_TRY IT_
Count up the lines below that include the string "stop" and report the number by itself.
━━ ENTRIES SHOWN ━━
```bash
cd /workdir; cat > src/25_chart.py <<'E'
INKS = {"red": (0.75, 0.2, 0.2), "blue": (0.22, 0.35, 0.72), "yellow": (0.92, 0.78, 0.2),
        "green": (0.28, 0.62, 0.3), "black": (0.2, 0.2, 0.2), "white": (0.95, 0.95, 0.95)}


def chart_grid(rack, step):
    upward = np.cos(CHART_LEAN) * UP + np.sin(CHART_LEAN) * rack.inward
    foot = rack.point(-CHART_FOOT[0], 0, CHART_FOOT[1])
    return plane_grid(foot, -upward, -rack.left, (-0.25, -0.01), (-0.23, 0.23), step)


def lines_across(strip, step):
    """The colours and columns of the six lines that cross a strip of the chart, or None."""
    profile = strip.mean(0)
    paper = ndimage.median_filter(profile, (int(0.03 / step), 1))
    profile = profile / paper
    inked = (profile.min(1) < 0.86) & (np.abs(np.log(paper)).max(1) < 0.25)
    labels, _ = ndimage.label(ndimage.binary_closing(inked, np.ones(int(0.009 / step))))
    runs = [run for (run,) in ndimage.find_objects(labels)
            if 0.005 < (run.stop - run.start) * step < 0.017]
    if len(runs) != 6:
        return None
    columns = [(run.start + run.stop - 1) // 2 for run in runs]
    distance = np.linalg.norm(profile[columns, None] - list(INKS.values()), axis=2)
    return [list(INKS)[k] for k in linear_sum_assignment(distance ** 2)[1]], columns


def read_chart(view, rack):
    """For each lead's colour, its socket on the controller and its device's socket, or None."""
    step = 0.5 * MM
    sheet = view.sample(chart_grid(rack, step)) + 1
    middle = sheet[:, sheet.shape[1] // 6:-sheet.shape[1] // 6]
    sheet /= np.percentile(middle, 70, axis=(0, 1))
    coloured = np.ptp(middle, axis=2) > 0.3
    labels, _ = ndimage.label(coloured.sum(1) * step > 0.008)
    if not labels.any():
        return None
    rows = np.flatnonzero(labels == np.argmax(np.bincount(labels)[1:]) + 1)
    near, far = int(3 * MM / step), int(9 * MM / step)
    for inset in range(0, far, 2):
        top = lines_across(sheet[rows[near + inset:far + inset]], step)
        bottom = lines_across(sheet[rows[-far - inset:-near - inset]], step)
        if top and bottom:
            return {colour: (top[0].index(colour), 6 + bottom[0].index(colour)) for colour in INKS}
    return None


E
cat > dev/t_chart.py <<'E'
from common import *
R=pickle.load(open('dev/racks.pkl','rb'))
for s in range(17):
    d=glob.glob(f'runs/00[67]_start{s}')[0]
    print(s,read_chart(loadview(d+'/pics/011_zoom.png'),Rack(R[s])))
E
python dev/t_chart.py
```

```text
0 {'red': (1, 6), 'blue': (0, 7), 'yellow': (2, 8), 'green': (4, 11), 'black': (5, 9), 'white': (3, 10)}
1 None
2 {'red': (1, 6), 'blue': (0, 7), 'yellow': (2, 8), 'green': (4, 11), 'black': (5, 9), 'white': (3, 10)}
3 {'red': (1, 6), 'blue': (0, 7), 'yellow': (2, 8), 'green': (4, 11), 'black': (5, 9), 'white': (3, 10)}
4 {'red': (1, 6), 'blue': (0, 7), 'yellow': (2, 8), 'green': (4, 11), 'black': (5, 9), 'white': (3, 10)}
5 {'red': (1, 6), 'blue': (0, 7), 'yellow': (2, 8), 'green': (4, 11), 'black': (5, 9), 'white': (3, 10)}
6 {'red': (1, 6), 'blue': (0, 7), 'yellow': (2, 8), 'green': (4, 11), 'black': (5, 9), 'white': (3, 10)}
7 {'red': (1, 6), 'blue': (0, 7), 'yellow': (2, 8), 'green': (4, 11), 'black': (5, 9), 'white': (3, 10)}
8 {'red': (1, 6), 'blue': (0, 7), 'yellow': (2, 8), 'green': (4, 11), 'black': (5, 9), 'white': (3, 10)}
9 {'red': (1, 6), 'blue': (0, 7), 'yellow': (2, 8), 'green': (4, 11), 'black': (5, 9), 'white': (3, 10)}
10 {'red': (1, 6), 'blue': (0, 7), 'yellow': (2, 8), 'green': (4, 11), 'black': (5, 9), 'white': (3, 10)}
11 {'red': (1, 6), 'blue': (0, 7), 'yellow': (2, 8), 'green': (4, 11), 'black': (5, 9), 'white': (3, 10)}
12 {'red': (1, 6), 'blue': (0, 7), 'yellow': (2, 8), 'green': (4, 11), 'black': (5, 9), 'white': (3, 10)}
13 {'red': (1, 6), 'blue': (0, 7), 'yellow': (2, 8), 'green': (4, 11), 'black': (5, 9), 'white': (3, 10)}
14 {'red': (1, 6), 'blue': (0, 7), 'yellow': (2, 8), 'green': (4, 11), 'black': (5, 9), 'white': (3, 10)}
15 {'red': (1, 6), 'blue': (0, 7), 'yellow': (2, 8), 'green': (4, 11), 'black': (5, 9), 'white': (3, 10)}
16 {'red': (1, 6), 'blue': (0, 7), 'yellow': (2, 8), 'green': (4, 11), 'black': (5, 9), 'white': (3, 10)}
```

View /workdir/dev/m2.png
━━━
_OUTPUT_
2